Тристан снова засмеялся. Томас был женат на дочери преуспевающего купца, и вправду уродливой, но при этом столь остроумной, что Тристан не питал к ней неприязни. В первый же год после свадьбы она родила Томасу крепкого, здорового малыша — следовательно, ему было почти не на что сетовать.

— Чтоб тебе провалиться, Джон! — в сердцах выпалил Томас. — Если ты когда-нибудь женишься, если найдется женщина, способная увлечься таким смазливым мальчишкой, пусть она будет неприступна, как монашка!

Джон уже собирался дать Томасу отпор, но вдруг заметил, что Тристан изменился в лице. Рослый и привлекательный, он казался красавцем, находясь в хорошем расположении духа, но мрачный — внушал страх. Джон не раз мысленно благодарил небо за то, что принадлежит к сторонникам, а не к противникам этого человека.

Вот и теперь на лицо Тристана словно упала тень.

Проследив за направлением его взгляда, Джон мгновенно все понял.

Они подъезжали к деревне у границы владений Тристана. Сумерки сгущались, но даже в полутьме было видно, что дом на краю деревни сожжен. В вечернее небо поднимался дым.

Тристан, пришпорив коня, пустил его галопом. Моментально протрезвев, Джон и Томас последовали за ним. Возле сгоревшего дома Тристан спрыгнул с седла, склонился над телом старого крестьянина, прикоснулся к горлу несчастного и тут же отдернул руку. Кровь была еще теплой.

Джон и Томас спешились и подошли поближе. Тристан выпрямился и широкими шагами направился к дымящимся руинам. Догнав его, Джон с ужасом увидел, что кто-то, прежде чем поджечь дом, в ярости уничтожил всю обстановку.

Все трое одновременно увидели труп женщины. Тристан приблизился к нему и опустился на колено. Несчастную, раздетую донага, подвергли грубому насилию и бросили умирать в пылающем доме.

— О Господи! — прошептал Тристан. — Что это? Зачем? Эдит, жену Неда, простого крестьянина…


Джон и Томас увидели, что лицо Тристана исказилось от ужаса. Быстро подойдя к коню, он вскочил в седло. Потрясенные спутники поспешили за ним.

Бедных, ни в чем не повинных крестьян постигла страшная участь. Что же стало с обитателями крупных поместий?

Кони бешеным галопом понеслись по дороге, взрывая копытами осеннюю грязь. Вскоре все трое заметили еще один столб дыма, поднимающийся в ночное небо. Вокруг царило полное опустошение: крестьянские дома были сожжены дотла, ограды повалены, плодовые деревья сломаны, люди убиты.

Наконец Тристан приблизился к своему замку. Там, где только что протекала мирная жизнь, лежали трупы его воинов — даже на мосту через ров, в котором плавали лебеди, доставлявшие наслаждение Лизетте.

Тристан содрогнулся. Прекрасные птицы лежали обезглавленные на берегу в лужах крови, олицетворяя собой ужас и смерть.

С искаженным страданием лицом Тристан спрыгнул с коня и бросился к капитану замковой стражи, истекавшему кровью на пороге дома. Упав на колени, Тристан приподнял его голову.

— Филдинг! Это я, Тристан. Ты видишь меня? Можешь говорить?

— Милорд! — прохрипел капитан, слабо пожимая руку Тристана. — Простите нас, мы не смогли… нас застали врасплох… Воины, воины в доспехах… без гербов, без знамен… Они ворвались в замок, выкрикивая имя короля! Они грабили, убивали, ничего не объясняя. Милорд…

— А что с миледи, Филдинг? Что с моей женой?

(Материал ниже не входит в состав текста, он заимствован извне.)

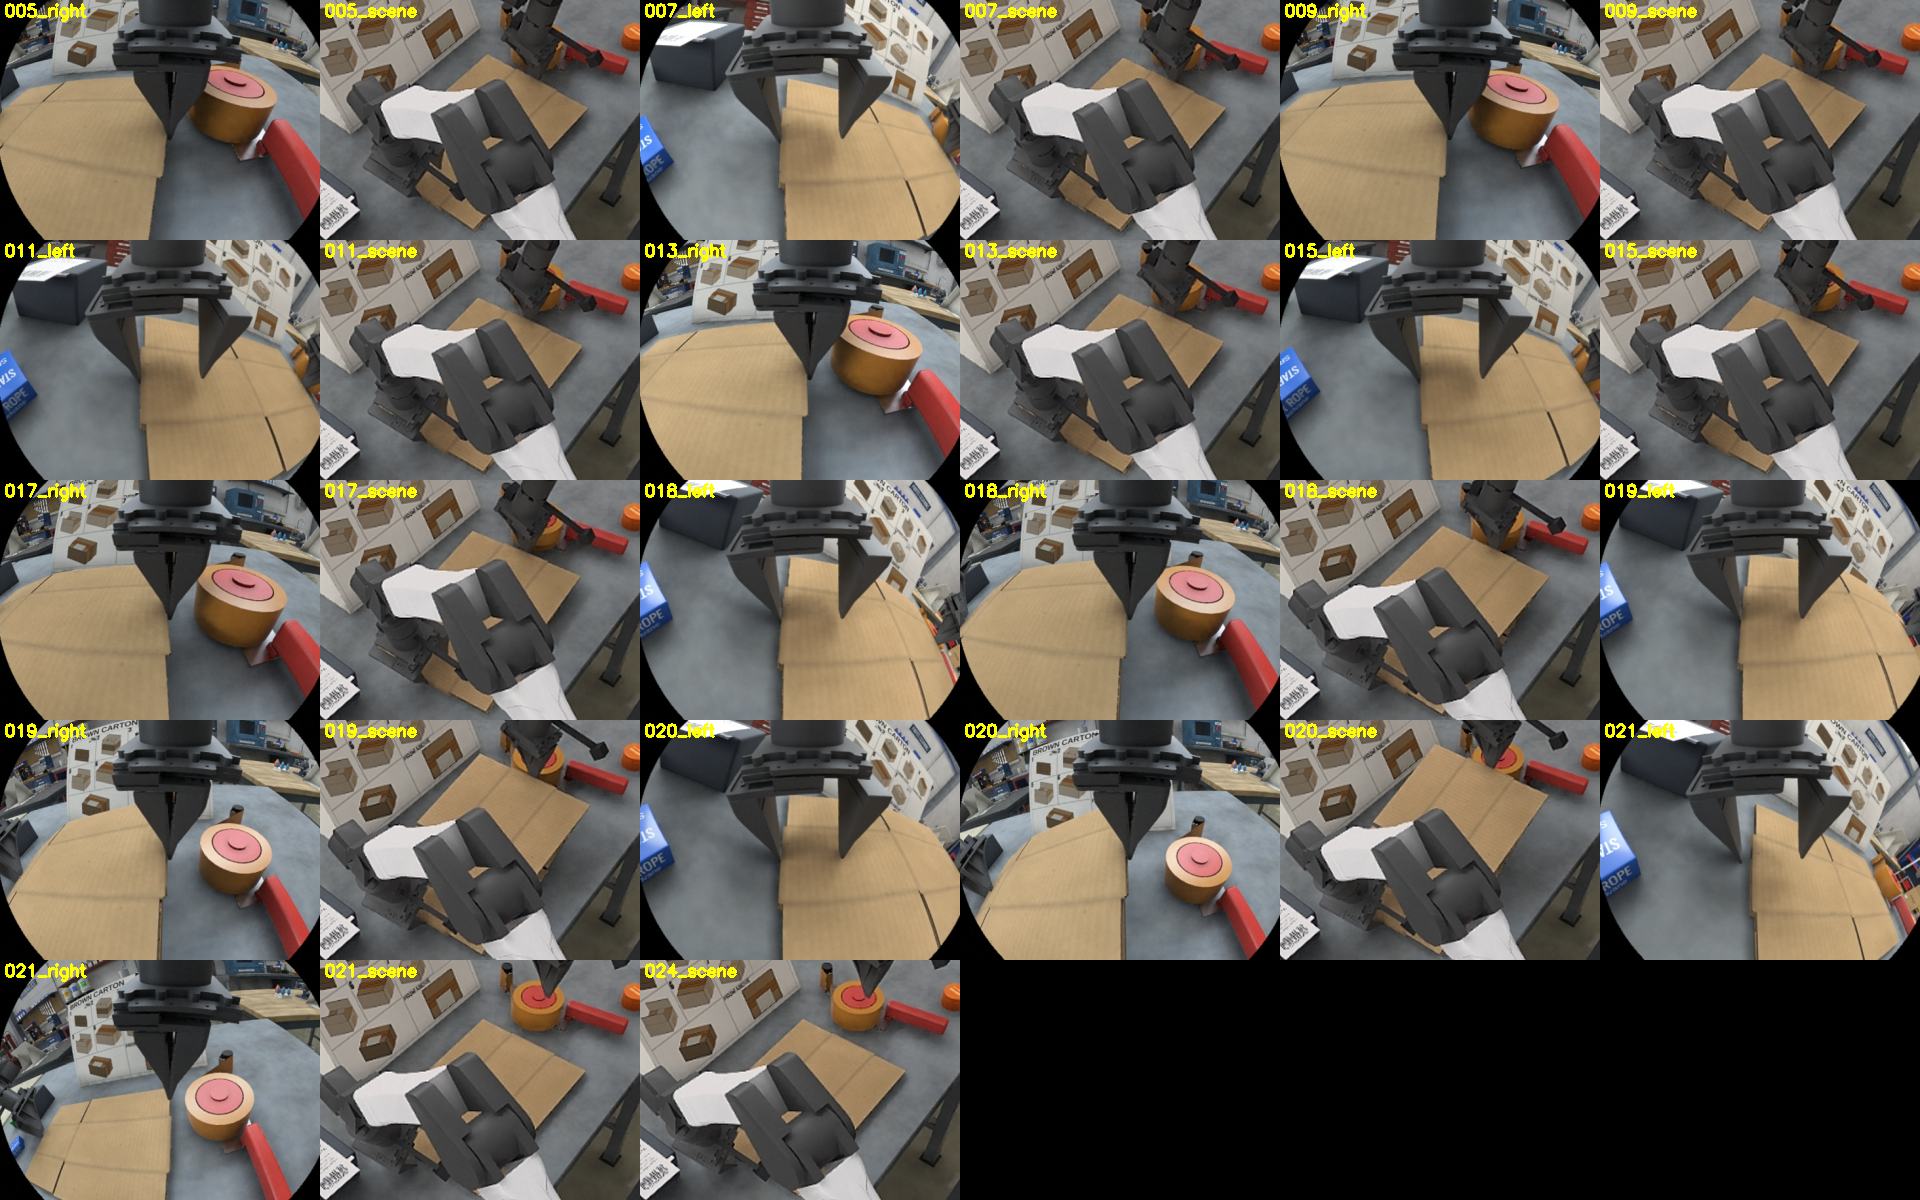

По щекам капитана заструились слезы.

— Не знаю.

Джон и Тристан побежали по коридорам замка. Повсюду царило молчание. И смерть.

Тристан споткнулся о труп одной из служанок Лизетты — молоденькой девушки, лежащей с высоко взбитыми юбками. Неужели ее тоже изнасиловали? Еще несколько мертвых и умирающих стражников распростерлись в лужах крови на полу.

— Лизетта! — крикнул Тристан, охваченный надеждой, отчаянием и смертельным ужасом. Перебегая из комнаты в комнату, он звал жену. Но ответом ему было только молчание.

И наконец Тристан ворвался в детскую — небольшую комнату рядом со своей спальней, где уже стояла колыбель, а в сундуках хранились шерстяные, шелковые и льняные детские вещицы.

Здесь он и увидел Лизетту.

Она склонилась над колыбелью, опустив, голову.

— Лизетта! — Имя жены Тристан произнес как мольбу. Его ноги приросли к земле, он застыл, стиснув кулаки, а потом метнулся вперед.

Поза Лизетты казалась такой мирной — может, она еще… Тристан рухнул на колени и заключил жену в объятия. Голова Лизетты запрокинулась, и он увидел на ее шее глубокую рану, оставленную ножом.